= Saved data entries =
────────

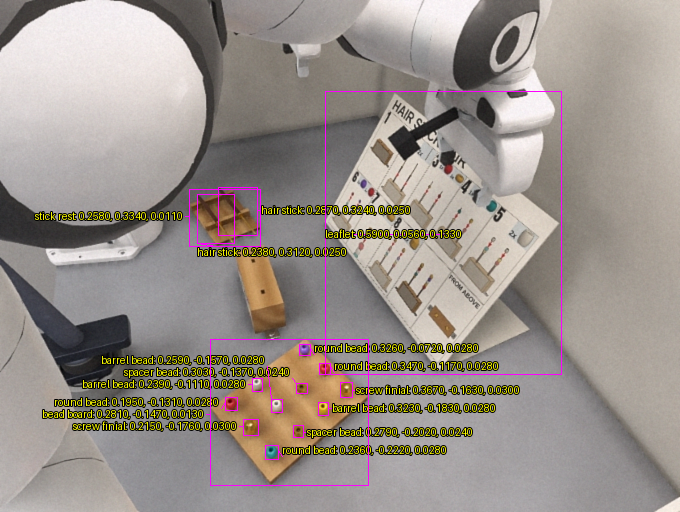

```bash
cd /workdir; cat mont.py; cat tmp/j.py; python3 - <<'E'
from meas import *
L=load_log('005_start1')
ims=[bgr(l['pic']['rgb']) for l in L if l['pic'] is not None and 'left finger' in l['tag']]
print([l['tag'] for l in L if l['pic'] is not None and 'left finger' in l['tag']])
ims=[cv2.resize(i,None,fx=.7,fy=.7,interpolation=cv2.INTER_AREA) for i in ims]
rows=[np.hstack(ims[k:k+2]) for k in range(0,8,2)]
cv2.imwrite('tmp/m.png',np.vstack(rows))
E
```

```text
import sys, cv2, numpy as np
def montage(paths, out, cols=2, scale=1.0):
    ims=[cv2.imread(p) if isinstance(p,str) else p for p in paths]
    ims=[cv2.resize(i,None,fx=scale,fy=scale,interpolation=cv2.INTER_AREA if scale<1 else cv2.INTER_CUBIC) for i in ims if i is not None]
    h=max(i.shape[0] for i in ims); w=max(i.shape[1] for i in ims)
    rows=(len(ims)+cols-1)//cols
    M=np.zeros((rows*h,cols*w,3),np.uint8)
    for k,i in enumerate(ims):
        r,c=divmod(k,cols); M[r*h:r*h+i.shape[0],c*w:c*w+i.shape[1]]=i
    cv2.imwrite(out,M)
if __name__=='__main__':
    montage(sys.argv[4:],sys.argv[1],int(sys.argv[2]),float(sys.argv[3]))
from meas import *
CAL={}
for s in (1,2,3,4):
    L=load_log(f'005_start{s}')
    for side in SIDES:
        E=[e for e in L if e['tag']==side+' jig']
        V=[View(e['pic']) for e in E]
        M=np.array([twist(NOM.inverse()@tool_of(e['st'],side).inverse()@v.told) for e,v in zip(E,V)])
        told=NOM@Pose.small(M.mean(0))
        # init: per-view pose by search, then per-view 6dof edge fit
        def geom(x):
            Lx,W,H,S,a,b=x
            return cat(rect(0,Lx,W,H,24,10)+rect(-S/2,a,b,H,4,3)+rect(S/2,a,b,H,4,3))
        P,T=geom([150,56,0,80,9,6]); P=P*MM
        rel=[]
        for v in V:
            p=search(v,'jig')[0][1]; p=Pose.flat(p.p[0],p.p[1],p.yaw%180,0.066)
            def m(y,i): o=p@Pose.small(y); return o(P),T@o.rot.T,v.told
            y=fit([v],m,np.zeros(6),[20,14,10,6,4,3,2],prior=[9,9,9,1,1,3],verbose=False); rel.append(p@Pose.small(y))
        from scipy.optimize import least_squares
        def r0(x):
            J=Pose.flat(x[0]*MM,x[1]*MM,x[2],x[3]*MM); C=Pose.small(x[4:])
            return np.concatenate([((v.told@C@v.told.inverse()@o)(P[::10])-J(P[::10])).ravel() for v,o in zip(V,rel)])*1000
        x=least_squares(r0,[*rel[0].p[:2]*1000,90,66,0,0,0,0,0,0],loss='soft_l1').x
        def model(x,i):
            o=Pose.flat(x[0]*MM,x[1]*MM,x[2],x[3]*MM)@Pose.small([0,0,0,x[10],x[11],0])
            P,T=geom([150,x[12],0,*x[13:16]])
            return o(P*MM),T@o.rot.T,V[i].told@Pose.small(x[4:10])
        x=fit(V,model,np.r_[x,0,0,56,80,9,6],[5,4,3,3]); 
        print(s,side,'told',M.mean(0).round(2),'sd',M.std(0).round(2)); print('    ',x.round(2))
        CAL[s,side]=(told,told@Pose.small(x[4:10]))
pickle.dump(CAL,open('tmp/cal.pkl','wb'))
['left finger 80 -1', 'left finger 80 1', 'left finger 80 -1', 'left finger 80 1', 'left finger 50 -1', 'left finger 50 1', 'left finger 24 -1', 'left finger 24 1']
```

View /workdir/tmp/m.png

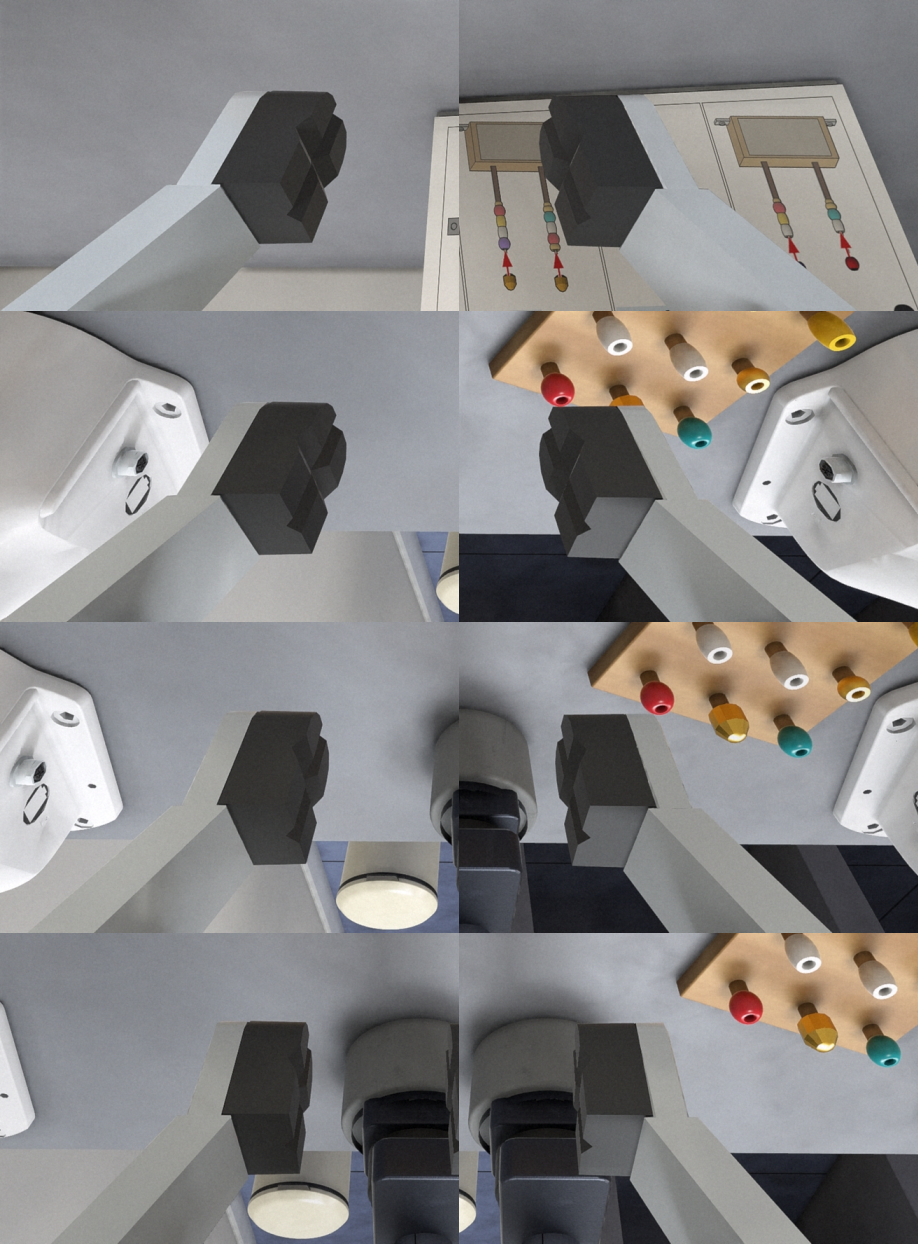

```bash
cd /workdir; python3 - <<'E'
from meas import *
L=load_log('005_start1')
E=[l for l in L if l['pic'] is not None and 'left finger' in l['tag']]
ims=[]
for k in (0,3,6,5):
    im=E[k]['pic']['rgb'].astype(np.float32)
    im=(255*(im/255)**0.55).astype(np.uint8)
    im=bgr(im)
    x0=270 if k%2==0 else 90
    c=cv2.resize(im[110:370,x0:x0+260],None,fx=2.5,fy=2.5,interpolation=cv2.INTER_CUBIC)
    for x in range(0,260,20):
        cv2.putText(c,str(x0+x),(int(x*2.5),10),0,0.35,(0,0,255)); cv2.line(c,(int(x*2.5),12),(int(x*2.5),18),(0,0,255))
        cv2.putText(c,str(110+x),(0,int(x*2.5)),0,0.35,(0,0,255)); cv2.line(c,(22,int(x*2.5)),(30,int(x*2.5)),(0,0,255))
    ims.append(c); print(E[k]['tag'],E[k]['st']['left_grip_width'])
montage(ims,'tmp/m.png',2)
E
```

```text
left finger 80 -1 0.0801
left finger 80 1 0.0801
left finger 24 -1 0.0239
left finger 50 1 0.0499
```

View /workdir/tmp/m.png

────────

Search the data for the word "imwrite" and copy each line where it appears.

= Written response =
cv2.imwrite('tmp/m.png',np.vstack(rows))
    cv2.imwrite(out,M)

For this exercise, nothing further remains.